Dus, secara tata-cara alam, manusia sebenarnya makhluk yang sudah tumbuh menjadi sempurna. Dalam perjalanannya manusia berangkat sebagai makhluk sempurna untuk menjadi manusia sempurna, yaitu manusia yang mampu menjadikan dirinya “AIU”. Hanya manusia sempurnalah yang dapat kembali kepada Yang Maha Sempurna, yaitu Tuhan Yang Maha Esa. Dalam bahasa Alquran disebutkan bahwa manusia itu diciptakan dalam ujud (bukan wujud) yang terbaik daripada sebagian besar makhluk-Nya.
Keempat, manusia tidak sama dengan hewan. Bila hewan mati, maka ia tidak meninggalkan apa-apa –kecuali bangkai– kepada generasi berikutnya. Manusia memiliki nilai. Karena itu, manusia ingin mewariskan nilai itu kepada generasi berikutnya. Nah, nilai itu dapat berupa hal yang material maupun yang imaterial. Yang imaterial adalah ajaran-ajaran tentang budi luhur. Sedangkan yang material adalah harta benda yang dalam ayat di atas disebut karunia Tuhan yang ditinggalkan kepada generasi berikutnya.
Kecaman pedas ditujukan kepada orang yang landasan hidupnya hanya berupa material. Banyak orang yang berpikiran bahwa harta benda dapat menyelamatkan dirinya. Ternyata, harta benda itu terpaksa ditinggalkan ketika mereka mengalami kematian. Apa yang dirasakan sebagai syafaat atau penolong dalam hidup sebelumnya, ternyata telah putus.

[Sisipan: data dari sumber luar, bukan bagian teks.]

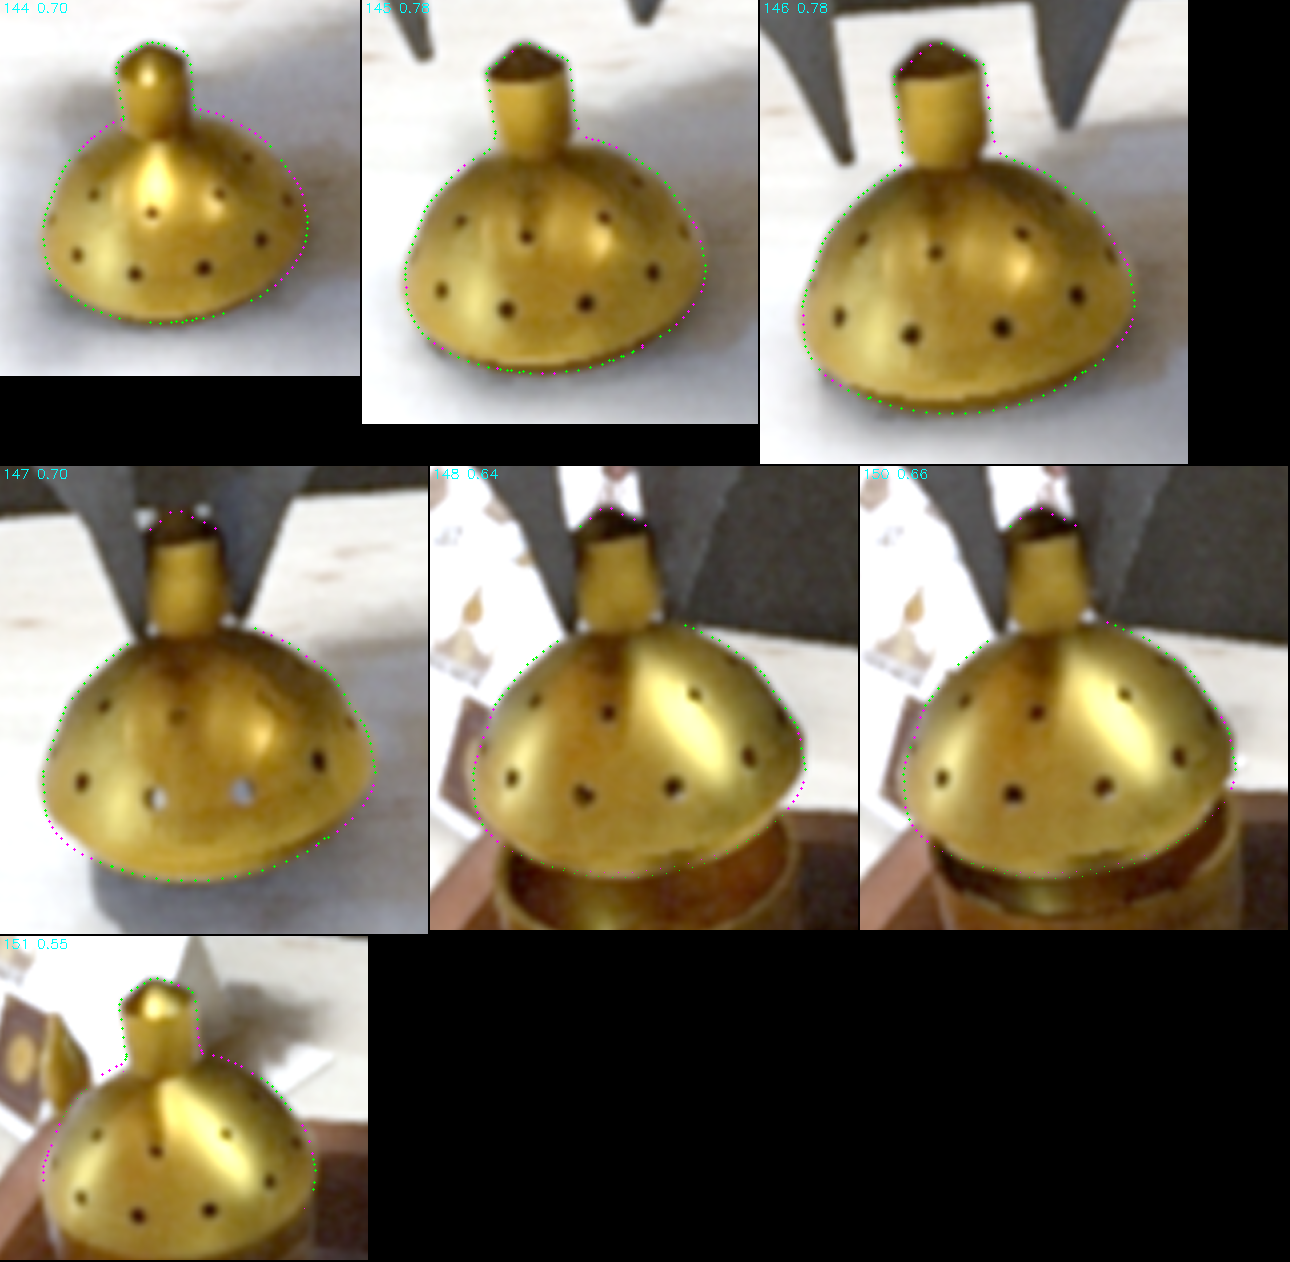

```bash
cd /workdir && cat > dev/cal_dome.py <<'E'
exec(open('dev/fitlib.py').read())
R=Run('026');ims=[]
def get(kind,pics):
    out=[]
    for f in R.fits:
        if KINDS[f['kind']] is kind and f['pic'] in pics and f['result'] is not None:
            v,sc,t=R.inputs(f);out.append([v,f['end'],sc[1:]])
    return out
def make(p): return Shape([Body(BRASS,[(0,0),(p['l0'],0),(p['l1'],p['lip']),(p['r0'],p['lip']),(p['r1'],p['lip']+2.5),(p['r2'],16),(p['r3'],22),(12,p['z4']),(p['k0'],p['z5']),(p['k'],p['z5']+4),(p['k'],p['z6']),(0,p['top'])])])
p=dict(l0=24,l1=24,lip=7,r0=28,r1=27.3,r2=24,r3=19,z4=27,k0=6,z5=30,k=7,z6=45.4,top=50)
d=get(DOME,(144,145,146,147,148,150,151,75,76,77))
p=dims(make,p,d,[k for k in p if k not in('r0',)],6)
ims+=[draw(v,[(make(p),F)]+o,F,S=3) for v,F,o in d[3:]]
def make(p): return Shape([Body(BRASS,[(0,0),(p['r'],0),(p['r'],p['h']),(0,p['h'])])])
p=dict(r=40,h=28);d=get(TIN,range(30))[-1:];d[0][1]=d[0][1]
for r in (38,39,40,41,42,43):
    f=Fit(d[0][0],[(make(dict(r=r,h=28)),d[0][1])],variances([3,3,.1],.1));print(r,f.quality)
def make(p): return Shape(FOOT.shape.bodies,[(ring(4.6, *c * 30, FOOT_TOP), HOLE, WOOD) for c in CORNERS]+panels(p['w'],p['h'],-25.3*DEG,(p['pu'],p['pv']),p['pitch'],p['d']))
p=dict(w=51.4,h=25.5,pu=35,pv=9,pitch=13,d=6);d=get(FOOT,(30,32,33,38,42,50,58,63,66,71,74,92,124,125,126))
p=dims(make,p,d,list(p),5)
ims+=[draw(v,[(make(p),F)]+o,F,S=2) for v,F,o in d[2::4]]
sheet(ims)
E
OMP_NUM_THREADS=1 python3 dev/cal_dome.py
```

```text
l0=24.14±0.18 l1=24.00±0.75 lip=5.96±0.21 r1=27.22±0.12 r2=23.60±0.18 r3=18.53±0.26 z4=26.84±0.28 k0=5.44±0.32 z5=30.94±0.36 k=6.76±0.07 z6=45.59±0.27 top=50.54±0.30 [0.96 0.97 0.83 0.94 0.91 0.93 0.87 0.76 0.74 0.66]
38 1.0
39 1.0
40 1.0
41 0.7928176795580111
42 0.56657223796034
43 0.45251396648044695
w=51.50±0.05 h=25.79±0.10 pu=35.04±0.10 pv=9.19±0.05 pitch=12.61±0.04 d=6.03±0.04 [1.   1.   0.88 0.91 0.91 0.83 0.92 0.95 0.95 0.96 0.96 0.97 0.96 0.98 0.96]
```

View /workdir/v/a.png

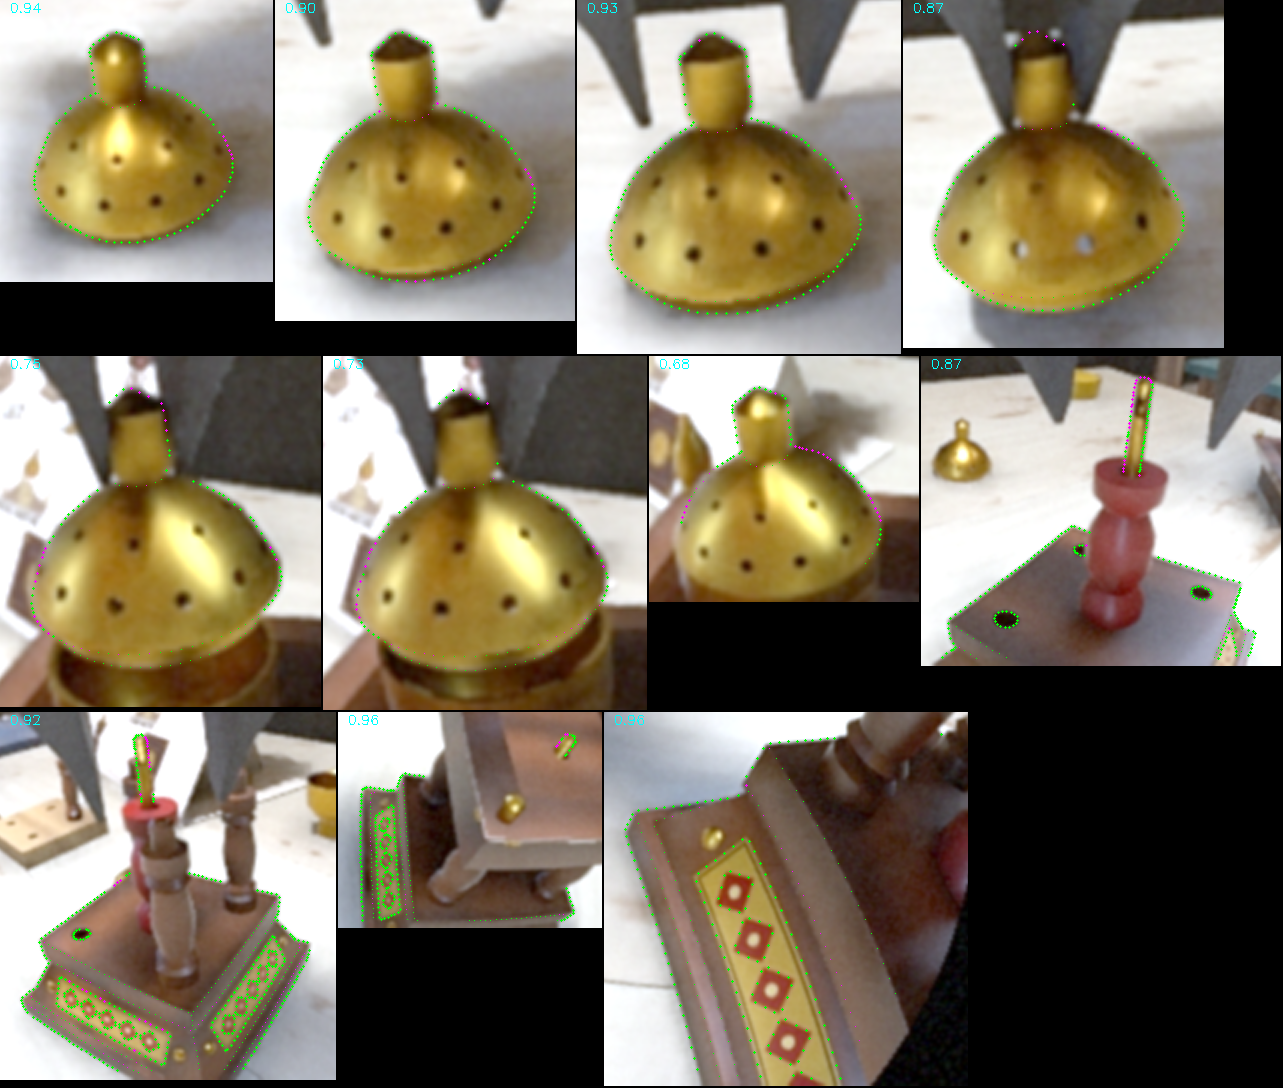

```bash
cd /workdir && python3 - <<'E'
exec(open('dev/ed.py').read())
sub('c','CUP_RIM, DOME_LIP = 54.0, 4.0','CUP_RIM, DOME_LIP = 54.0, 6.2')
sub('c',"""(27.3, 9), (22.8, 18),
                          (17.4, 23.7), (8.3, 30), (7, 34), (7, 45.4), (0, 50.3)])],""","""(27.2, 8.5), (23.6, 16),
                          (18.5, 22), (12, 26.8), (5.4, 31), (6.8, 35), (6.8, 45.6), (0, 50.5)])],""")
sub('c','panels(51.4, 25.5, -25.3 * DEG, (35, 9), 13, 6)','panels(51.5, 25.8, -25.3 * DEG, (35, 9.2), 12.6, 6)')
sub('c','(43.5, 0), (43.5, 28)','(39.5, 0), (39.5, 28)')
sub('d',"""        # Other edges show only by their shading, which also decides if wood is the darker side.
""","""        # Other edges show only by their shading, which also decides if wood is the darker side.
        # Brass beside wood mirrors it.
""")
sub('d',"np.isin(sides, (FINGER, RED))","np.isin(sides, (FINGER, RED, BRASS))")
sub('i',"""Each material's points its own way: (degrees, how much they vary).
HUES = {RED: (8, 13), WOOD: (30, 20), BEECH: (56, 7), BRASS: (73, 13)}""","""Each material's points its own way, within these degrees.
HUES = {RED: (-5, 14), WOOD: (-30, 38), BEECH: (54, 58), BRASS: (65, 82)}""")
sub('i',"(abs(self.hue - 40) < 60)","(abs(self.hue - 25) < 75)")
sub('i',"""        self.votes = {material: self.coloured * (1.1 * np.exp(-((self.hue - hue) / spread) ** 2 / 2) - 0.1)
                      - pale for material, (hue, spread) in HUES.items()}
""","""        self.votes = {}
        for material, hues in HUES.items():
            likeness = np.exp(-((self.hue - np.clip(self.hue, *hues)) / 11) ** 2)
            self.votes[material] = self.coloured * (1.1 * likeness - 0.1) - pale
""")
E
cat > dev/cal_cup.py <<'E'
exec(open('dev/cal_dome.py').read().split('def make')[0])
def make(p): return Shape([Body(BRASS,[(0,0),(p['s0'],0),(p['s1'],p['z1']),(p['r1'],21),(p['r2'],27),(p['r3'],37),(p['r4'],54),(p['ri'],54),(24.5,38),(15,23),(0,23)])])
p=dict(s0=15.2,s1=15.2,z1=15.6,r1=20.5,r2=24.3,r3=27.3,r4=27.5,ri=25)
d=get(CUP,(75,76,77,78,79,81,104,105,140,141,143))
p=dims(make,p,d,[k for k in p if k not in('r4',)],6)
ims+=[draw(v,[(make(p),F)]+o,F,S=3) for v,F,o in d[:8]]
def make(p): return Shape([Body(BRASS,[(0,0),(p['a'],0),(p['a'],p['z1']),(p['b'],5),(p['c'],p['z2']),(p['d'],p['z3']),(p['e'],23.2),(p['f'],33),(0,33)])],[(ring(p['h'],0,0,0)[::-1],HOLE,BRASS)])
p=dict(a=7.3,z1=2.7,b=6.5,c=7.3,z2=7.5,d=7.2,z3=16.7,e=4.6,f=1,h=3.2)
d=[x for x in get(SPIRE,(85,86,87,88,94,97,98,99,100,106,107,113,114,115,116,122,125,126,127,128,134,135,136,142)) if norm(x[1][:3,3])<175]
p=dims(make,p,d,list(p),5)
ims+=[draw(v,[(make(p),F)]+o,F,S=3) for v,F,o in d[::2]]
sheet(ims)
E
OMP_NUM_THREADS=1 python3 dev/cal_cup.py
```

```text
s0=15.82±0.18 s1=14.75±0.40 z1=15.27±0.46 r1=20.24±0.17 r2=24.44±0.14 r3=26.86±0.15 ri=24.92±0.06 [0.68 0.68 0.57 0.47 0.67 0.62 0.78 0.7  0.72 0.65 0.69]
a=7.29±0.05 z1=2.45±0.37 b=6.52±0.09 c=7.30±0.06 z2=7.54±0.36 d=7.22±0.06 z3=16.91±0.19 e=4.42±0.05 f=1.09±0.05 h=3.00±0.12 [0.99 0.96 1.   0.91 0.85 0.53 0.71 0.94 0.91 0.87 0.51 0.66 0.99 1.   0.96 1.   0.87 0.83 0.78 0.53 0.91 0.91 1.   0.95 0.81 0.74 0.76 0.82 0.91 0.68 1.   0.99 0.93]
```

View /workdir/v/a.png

Lenyap. Tidak lagi berfungsi seperti sebelumnya. Mengapa? Sebab, bilamana pada masa hidup sebelumnya kaya dan hanya mengandalkan kekayaannya untuk kelangsungan hidupnya, maka boleh jadi ia sekarang hidup dalam kondisi yang sebaliknya yaitu menderita kemiskinan.